GPU docs. introduction, data structures.

doc/gpu_initialization.tex

@@ -2,13 +2,13 @@
 
 
 \cvCppFunc{gpu::getCudaEnabledDeviceCount}
-Returns number of CUDA-enabled devices installed. It is to be used before any other GPU funtions calls. If OpenCV is compiled without GPU support this function returns 0. 
+Returns number of CUDA-enabled devices installed. It is to be used before any other GPU functions calls.

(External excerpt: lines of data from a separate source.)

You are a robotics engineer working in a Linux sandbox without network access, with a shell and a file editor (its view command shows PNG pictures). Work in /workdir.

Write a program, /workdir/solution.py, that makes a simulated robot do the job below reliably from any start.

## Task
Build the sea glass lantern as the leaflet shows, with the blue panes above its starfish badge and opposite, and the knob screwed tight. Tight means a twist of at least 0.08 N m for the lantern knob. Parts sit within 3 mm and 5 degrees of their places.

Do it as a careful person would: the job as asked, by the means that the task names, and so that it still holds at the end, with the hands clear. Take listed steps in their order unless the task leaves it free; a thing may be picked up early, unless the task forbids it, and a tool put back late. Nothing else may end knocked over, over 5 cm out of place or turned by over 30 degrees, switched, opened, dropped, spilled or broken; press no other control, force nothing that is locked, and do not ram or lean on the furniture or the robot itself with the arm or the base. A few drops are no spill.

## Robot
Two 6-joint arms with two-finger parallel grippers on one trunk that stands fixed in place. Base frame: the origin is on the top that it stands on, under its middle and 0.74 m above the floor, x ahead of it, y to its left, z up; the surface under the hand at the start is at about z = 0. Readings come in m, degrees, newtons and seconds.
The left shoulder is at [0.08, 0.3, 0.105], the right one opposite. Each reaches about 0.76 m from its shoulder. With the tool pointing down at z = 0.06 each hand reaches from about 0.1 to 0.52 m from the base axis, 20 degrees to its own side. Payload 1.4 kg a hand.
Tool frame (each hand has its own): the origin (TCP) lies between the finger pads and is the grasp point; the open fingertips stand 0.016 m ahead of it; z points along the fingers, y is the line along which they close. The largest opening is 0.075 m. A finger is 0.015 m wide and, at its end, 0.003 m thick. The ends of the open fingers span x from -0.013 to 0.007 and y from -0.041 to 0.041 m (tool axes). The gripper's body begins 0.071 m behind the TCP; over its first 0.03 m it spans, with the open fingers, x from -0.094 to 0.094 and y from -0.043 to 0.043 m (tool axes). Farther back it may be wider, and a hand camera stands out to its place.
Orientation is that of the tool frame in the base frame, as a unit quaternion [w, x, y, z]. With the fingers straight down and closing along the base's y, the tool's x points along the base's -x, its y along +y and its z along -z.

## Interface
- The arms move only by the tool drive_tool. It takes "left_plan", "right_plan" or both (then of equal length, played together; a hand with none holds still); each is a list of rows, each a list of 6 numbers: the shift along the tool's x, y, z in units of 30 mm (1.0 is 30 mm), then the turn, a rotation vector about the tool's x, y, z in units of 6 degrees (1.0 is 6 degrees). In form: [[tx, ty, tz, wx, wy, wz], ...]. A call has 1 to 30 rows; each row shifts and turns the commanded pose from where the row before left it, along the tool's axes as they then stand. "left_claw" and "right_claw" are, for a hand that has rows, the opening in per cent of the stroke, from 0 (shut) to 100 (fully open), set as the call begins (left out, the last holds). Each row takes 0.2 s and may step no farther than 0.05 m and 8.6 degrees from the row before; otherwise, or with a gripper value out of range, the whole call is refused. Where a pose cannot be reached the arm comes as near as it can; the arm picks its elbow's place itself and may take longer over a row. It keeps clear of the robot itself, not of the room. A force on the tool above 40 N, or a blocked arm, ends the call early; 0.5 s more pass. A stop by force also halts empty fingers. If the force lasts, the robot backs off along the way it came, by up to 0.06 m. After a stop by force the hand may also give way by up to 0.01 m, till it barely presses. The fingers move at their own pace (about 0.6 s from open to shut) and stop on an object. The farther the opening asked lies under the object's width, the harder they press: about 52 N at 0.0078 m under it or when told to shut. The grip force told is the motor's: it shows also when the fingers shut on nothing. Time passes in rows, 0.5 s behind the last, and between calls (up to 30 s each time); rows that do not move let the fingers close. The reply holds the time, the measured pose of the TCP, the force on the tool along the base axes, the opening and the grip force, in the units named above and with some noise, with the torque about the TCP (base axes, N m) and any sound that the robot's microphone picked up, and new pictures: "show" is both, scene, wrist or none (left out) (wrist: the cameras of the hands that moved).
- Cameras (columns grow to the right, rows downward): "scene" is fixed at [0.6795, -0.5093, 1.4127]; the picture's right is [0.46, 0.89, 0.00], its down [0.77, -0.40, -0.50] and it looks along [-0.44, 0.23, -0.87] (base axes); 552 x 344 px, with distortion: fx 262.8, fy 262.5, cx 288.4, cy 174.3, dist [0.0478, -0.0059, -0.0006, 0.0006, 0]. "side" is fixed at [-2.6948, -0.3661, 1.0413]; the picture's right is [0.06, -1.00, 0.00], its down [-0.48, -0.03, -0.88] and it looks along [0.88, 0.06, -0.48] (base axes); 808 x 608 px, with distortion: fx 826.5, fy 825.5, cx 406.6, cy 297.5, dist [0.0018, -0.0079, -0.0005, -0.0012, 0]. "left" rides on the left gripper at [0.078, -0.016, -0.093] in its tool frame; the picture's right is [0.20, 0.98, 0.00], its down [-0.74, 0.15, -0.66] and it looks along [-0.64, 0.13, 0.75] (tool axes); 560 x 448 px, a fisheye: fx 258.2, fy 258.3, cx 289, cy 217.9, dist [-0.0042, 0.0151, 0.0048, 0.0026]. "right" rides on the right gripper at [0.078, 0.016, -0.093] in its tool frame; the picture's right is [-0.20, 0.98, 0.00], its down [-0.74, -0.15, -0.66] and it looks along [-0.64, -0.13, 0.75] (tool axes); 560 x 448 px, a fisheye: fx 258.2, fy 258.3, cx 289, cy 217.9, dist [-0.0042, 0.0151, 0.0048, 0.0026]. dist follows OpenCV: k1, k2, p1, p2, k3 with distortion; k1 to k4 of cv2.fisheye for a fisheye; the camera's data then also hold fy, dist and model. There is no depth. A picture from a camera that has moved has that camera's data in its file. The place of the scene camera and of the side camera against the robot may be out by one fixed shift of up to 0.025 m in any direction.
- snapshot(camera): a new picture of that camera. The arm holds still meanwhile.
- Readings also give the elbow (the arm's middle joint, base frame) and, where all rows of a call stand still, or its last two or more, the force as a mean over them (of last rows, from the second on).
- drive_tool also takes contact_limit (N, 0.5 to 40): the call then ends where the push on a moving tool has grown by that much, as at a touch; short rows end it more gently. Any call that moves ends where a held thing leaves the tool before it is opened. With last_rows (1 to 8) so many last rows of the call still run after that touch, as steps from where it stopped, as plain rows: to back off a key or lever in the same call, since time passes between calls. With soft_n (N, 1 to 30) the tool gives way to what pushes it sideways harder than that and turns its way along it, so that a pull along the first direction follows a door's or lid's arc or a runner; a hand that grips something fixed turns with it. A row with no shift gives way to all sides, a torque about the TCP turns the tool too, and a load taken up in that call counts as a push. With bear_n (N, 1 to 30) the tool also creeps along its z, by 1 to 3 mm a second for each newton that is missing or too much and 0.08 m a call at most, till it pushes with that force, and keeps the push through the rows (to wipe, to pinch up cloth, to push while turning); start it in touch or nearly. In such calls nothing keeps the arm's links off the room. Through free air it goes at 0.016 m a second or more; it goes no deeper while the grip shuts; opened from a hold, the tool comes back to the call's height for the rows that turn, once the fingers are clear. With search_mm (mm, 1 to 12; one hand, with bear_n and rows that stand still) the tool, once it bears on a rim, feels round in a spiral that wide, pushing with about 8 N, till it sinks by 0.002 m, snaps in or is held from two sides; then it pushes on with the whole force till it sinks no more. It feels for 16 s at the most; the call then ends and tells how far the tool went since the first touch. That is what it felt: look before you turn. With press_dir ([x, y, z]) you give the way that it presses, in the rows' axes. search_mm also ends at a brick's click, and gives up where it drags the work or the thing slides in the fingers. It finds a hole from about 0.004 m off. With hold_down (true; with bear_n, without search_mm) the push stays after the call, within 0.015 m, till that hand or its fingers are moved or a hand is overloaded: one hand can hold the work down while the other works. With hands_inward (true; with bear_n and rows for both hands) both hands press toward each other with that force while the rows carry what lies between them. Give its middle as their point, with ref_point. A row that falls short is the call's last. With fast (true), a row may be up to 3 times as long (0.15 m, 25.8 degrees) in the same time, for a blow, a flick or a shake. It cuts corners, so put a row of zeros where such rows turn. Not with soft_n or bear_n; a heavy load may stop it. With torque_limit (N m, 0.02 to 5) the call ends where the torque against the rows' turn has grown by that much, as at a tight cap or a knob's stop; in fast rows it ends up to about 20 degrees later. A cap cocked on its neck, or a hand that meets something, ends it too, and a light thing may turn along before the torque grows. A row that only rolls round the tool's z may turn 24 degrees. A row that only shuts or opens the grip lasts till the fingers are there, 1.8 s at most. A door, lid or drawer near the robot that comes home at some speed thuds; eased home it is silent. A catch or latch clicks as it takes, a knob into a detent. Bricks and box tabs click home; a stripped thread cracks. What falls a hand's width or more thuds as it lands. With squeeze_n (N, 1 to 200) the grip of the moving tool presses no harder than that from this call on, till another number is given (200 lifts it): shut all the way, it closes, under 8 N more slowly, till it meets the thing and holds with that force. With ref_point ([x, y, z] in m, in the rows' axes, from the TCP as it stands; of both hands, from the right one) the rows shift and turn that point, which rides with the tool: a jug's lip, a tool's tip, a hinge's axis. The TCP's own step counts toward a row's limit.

If OpenCV is compiled without GPU support this function returns 0. 
 
 \cvdefCpp{int getCudaEnabledDeviceCount();}
 
 
 \cvCppFunc{gpu::setDevice}
-Sets device and initializes it for current thread. If this call is omitted, default device will be initialized.
+Sets device and initializes it for current thread. Call of this function can be omitted, but in this case a default device will be initialized on fist GPU usage.
 
 \cvdefCpp{void setDevice(int device);}
 \begin{description}
@@ -140,12 +140,14 @@ Returns true, if the GPU module has PTX or CUBIN code for the given architecture
 
 
 \cvCppFunc{gpu::isCompatibleWith}
-Returns true, if the GPU module is PTX or CUBIN compatible with the given GPU device, otherwise false.
+Returns true, if the GPU module is built with PTX or CUBIN compatible with the given GPU device, otherwise false.
 
 \cvdefCpp{bool isCompatibleWith(int device);}
 \begin{description}
 \cvarg{device}{GPU index. Can be obtained via \cvCppCross{gpu::getDevice}.}
 \end{description}
 
+% By default GPU module is no compiled for devices with compute capability equal to 1.0. So if you run
+
 According to the CUDA C Programming Guide Version 3.2: "PTX code produced for some specific compute capability can always be compiled to binary code of greater or equal compute capability".